Beet sprouts! Aren’t they pretty?

Alfalfa is a good introduction to sprouting, has a mild flavor, and it is generally easier to find than other varieties.  You can find so many different kinds of seeds as well as blends of seeds, each of which has their own set of instructions.  If you can’t find sprouts at a local health food store or garden center, check online.  You may want to try smaller quantities of seeds to see which you like best, before committing to buying a larger bag.

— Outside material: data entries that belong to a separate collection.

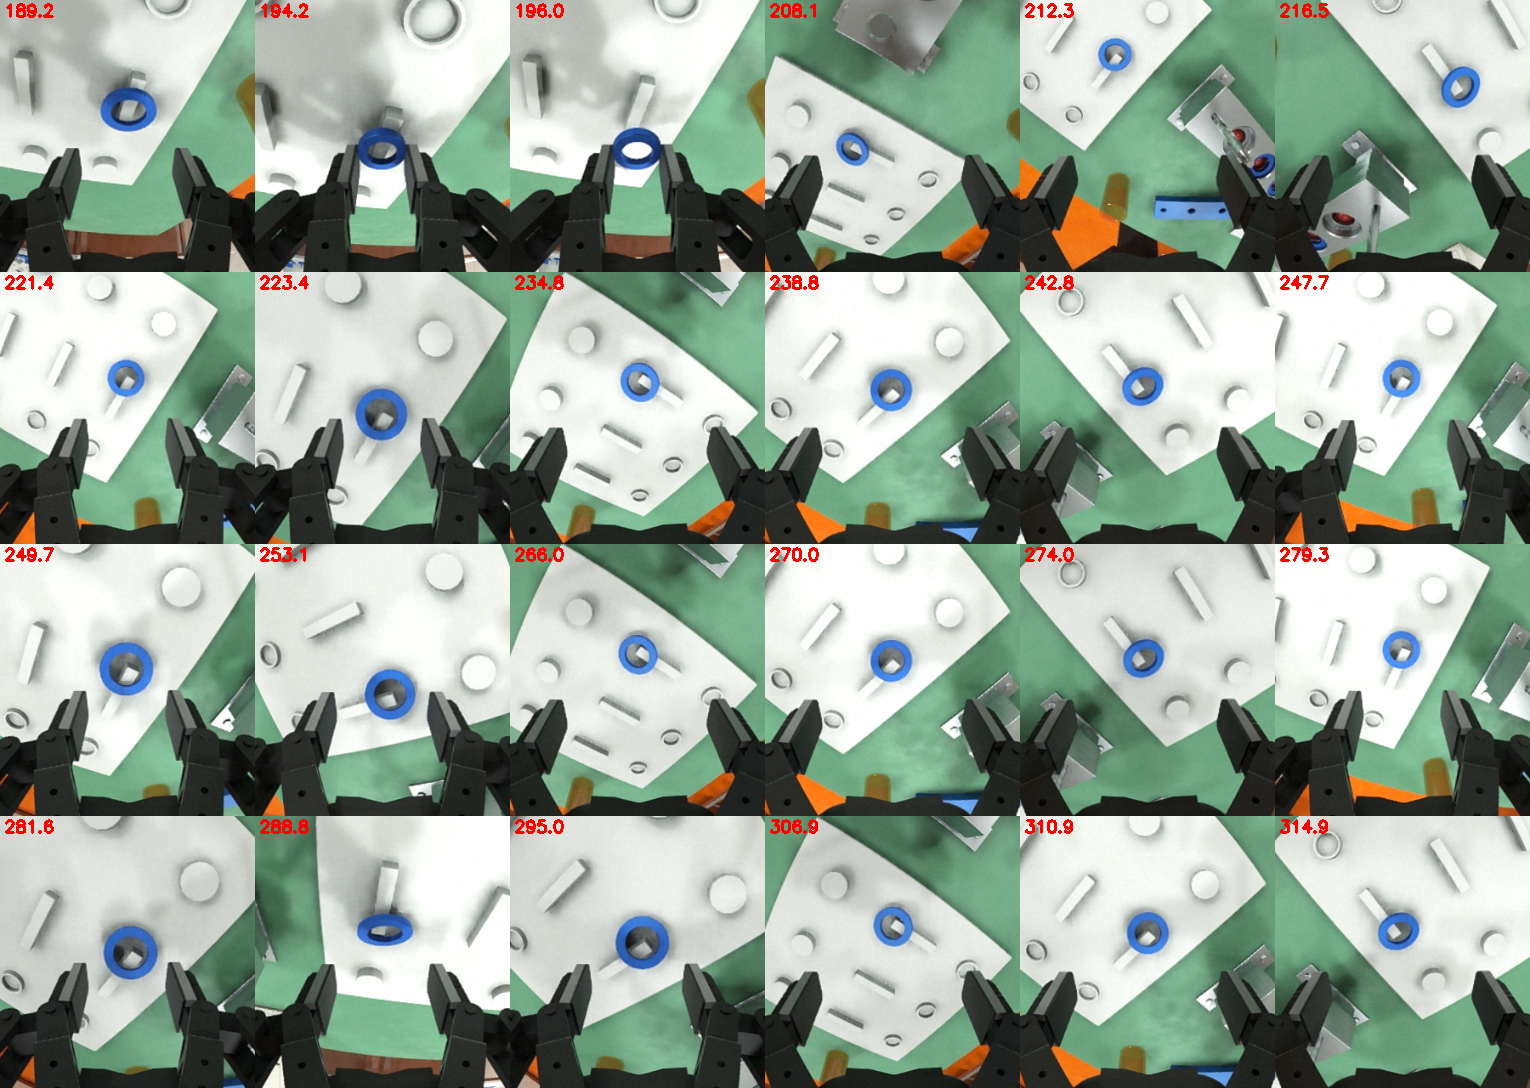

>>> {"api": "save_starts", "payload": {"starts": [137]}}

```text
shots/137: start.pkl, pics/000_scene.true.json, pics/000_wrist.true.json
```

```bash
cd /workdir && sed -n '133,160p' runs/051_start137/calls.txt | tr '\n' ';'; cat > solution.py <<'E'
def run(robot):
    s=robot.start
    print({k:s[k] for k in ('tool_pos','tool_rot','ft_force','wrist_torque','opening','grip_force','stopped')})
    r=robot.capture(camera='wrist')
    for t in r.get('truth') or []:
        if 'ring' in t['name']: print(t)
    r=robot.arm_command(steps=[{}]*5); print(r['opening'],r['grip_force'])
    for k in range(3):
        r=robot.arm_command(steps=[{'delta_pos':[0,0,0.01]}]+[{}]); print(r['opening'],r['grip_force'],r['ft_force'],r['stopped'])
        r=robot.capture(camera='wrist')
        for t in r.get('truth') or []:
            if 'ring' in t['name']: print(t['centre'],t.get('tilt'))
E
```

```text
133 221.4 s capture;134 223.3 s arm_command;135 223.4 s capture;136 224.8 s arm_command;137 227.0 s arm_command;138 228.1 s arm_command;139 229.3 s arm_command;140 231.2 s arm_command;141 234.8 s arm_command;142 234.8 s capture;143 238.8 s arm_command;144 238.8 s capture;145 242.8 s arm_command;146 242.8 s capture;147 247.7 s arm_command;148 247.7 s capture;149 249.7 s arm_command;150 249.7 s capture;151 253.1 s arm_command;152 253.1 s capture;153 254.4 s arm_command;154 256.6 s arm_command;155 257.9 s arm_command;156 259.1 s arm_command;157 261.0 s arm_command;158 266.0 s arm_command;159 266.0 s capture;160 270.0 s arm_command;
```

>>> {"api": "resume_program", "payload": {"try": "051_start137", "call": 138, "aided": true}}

You will also need sprouting supplies.  This can be something like a tray system or bag, or as simple as sprouting lids that you use on a canning jar.  I use a glass Ball canning jar, and a set of lids with various mesh sizes.  You can also trying simply using a bowl, as long as you can adequately drain the seeds.

Sprouting Lids

~ For your first step, soak the seeds for 8-12 hours.  2 tablespoons of seeds will yield about 4 cups of sprouts – just remember that each type of seed varies.

Soaking Sprout Seeds

~ Rinse and drain well.  Continue to rinse every 8-12 hours.  The water from rinsing the seeds are full of nutrients, and great for watering houseplants!  Keep the alfalfa seeds in indirect light.

Beet Sprouts

~ The seeds will begin to sprout quickly – you should see some growth within a day or two.

Sprouting seeds
About 36 hours after soaking

~Within about 5-6 days, your sprouts will be turning dark green and are almost ready to eat!  At this point, you can move the sprouts so that they get more light (indirect), to help them “green up”.

~ Store your sprouts in the refrigerator about 8-12 hours after the last rinse.  You can rinse the sprouts in a bowl to remove hulls (as they will rise to the surface), but it is not necessary.  Make sure the sprouts are well-drained and reasonably dry, and then place in a bag or other sealed container, otherwise they will dry out.

Sprout Sandwich
My 4-year-old showing off her sprout sandwich!

Sprouting is a great activity for children to participate in.  Since sprouts grow so quickly, it is a teaching tool to show kids the process of growing.  My kids like a toasted pita pocket or toasted bread with some mayonnaise and sprouts.

Sprouts are a very versatile food – you can make sandwiches, salads, and so much more with sprouts.